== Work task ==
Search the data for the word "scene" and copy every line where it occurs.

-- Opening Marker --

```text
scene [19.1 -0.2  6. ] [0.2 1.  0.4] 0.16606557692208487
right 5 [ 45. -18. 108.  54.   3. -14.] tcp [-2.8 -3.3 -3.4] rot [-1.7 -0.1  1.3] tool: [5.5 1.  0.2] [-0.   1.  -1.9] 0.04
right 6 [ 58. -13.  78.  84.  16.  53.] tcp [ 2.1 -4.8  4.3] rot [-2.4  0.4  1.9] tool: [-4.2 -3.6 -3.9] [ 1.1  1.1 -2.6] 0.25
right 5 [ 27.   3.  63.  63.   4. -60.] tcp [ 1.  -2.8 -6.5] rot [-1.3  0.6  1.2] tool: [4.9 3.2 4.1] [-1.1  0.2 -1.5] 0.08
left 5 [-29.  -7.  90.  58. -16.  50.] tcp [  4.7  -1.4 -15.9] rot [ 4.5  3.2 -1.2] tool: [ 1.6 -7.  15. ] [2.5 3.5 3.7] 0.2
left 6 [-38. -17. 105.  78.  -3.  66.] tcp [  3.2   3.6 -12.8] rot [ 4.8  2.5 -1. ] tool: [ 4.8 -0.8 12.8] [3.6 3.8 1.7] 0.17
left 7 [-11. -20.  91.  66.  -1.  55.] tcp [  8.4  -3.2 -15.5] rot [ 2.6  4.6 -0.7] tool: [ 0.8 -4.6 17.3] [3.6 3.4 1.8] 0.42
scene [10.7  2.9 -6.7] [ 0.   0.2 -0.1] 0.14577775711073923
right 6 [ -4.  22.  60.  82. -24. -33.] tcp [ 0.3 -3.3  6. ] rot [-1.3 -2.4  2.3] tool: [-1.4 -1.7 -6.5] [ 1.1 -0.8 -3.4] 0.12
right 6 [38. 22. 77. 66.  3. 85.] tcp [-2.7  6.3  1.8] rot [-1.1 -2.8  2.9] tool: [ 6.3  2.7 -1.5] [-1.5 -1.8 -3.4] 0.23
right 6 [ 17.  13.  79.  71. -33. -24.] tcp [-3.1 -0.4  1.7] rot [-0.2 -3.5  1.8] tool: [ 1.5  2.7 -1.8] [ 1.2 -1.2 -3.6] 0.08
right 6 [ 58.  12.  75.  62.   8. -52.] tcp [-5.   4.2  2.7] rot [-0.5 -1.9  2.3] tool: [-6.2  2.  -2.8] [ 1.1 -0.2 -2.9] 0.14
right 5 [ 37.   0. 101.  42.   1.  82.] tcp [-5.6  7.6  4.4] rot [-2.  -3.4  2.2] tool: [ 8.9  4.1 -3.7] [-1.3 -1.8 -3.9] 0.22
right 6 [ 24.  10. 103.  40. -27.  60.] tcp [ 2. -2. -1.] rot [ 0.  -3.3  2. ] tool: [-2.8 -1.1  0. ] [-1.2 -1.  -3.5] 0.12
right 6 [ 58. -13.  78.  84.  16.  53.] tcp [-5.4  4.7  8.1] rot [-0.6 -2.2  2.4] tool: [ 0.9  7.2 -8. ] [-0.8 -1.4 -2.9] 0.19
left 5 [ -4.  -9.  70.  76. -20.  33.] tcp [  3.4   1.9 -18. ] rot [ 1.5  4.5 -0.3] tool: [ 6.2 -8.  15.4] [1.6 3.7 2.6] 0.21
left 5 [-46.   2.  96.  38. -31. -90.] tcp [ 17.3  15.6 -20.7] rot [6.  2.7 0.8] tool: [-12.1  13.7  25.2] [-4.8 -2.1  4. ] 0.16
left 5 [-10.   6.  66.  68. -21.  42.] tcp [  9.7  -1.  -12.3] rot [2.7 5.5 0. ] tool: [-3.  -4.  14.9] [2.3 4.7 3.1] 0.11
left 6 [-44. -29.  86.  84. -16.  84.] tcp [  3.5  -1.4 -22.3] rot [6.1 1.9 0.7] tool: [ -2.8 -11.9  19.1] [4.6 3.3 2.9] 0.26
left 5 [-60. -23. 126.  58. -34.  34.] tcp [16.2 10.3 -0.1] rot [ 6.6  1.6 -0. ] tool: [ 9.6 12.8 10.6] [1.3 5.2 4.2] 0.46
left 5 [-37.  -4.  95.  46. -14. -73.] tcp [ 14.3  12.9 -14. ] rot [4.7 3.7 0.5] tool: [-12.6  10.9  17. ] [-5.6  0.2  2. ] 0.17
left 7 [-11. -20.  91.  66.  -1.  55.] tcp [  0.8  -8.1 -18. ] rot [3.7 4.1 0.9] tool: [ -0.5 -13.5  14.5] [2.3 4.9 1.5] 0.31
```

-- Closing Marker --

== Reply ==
scene [19.1 -0.2  6. ] [0.2 1.  0.4] 0.16606557692208487
scene [10.7  2.9 -6.7] [ 0.   0.2 -0.1] 0.14577775711073923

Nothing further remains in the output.